Structure and evolution of opossum, guinea pig, and porcupine cytochrome b genes

Submitted by Naturenomics Team on Thu, 10/11/2016 - 04:07
Abstract

We have sequenced the mitochondrial cytochrome b gene from the guinea pig, the African porcupine, and a South American opossum. A phylogenetic analysis, which includes 22 eutherian and four other vertebrate cytochrome b sequences, indicates that the guinea pig and the porcupine constitute a natural clade (Hystricomorpha) that is not a sister group to the clade of mice and rats (Myomorpha). Therefore, the hypothesis that the Rodentia is paraphyletic receives additional support. The artiodactyls, the perissodactyls, and the cetaceans form a group that is separated from the primates and the rodents.
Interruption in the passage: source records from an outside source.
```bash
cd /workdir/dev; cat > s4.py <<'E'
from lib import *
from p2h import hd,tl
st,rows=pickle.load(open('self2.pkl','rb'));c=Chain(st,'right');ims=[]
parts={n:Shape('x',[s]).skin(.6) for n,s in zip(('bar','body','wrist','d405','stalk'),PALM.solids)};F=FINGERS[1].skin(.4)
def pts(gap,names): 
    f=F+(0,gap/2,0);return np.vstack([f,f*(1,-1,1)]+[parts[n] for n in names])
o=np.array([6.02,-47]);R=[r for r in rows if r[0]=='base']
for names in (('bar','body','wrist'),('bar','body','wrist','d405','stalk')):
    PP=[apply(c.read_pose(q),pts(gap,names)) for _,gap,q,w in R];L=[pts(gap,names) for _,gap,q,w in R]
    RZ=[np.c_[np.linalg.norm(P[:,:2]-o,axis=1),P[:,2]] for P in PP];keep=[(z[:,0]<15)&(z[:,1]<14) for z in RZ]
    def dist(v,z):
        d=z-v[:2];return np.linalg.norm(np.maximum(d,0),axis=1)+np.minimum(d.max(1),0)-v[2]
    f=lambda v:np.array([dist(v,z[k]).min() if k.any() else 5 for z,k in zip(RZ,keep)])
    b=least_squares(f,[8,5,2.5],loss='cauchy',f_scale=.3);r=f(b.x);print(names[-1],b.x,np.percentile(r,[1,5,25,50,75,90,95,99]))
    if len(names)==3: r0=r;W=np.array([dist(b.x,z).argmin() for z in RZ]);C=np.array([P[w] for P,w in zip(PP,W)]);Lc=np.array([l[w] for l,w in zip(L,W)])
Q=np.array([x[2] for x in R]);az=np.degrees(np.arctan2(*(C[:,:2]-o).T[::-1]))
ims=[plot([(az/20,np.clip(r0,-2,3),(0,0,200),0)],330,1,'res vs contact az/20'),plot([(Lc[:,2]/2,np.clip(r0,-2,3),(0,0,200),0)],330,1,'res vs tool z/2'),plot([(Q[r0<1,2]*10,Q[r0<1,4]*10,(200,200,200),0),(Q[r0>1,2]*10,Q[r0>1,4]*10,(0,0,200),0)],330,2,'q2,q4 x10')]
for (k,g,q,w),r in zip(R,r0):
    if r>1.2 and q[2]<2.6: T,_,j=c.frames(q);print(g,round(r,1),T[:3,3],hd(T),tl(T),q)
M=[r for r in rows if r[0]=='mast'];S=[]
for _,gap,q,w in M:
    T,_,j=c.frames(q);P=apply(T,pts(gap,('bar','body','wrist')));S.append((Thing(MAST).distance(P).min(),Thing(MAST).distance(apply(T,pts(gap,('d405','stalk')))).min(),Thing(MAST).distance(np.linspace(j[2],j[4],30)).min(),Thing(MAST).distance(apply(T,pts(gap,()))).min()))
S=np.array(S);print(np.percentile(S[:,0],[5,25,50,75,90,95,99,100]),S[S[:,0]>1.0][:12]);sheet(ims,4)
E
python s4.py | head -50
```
The 26 sequences are used to study the structure/function relationships in cytochrome b, whose function is electron transport. Most of the amino acid residues involved in the two reaction centers are well conserved in evolution. The four histidines that are believed to ligate the two hemes are invariant among the 26 sequences, but their nearby residues are not well conserved in evolution. The eight transmembrane domains represent some of the most divergent regions in the cytochrome b sequence. The rate of nonsynonymous substitution is considerably faster in the human and elephant lineages than in other eutherian lineages; the faster rate might be due to coevolution between cytochrome b and cytochrome c.

Author

Ma, D.P., Zharkikh, A., Graur, D., VandeBerg, J.L., Li, W.H., 1993.